Inside there were plenty of metal railings, knobs, stairs and panels on the floor. But no visual clues about whether or not they were connected to a wire somewhere.

"I don't know, Rhyme," she said uncertainly. "There's metal, sure. But most of the floor's carpeted or covered with linoleum. That's gotta be a bad conductor."

Was he just going to start a fire and burn the place down?

Thirteen minutes.

"Keep looking, Sachs."

She tried Charlie Sommers's noncontact current detector and it gave occasional indications of voltage but nothing higher than house current. And the source wasn't in the places that would be the most likely to kill or injure anyone.

Through the window, a flashing yellow light caught her eye. It was an Algonquin Consolidated truck with a sign on the side, reading
Emergency Maintenance.
She recognized two of the four occupants, Bernie Wahl, the security chief, and Bob Cavanaugh, the Operations VP. They ran up to a cluster of officers, including Nancy Simpson.

It was as she was looking through the plate glass at the three of them that Sachs noticed for the first time what was next door to the school. A construction site for a large high-rise. The crews were doing the ironwork, bolting and welding the girders into place.

She looked back to the lobby but felt a slam in her gut. She spun back to gaze at the job site.

Metal. The entire structure was pure metal.

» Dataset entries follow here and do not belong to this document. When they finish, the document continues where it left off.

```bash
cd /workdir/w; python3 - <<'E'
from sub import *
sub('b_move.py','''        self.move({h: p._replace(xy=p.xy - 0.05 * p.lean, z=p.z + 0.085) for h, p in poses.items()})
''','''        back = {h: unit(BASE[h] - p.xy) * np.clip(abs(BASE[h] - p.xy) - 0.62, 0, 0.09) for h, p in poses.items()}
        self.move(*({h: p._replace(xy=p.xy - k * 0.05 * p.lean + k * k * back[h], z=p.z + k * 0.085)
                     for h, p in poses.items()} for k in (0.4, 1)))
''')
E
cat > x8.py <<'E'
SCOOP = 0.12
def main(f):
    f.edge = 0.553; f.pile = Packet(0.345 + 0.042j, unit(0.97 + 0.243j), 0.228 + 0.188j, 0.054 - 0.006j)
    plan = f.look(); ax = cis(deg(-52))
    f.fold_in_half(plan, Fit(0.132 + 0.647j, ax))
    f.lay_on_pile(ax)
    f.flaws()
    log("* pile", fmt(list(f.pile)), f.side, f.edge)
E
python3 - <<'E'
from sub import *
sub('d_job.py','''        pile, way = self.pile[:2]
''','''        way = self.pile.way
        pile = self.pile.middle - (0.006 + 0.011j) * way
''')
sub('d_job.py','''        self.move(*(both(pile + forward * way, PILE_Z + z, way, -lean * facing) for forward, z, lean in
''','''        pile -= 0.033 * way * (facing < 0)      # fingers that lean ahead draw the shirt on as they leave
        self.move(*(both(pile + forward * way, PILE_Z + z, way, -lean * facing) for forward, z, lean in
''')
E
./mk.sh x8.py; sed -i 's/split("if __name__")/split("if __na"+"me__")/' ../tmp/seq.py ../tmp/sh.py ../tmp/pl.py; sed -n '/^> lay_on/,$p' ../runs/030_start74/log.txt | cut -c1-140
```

"Rhyme," she said softly, "I don't think it's the school at all."

"What do you mean?"

She explained.

"Steel . . . Sure, Sachs, it makes sense. Try to get the workers down. I'll call Lon and have him coordinate with ESU."

She pushed out the door and ran toward the trailer that was the general contractor's office for the high-rise construction. She glanced up at the twenty, twenty-five stories of metal that were about to become a live wire, on which easily two hundred workers were perched. And counted only two small elevators to carry them down to safety.

The time was ten minutes until one p.m.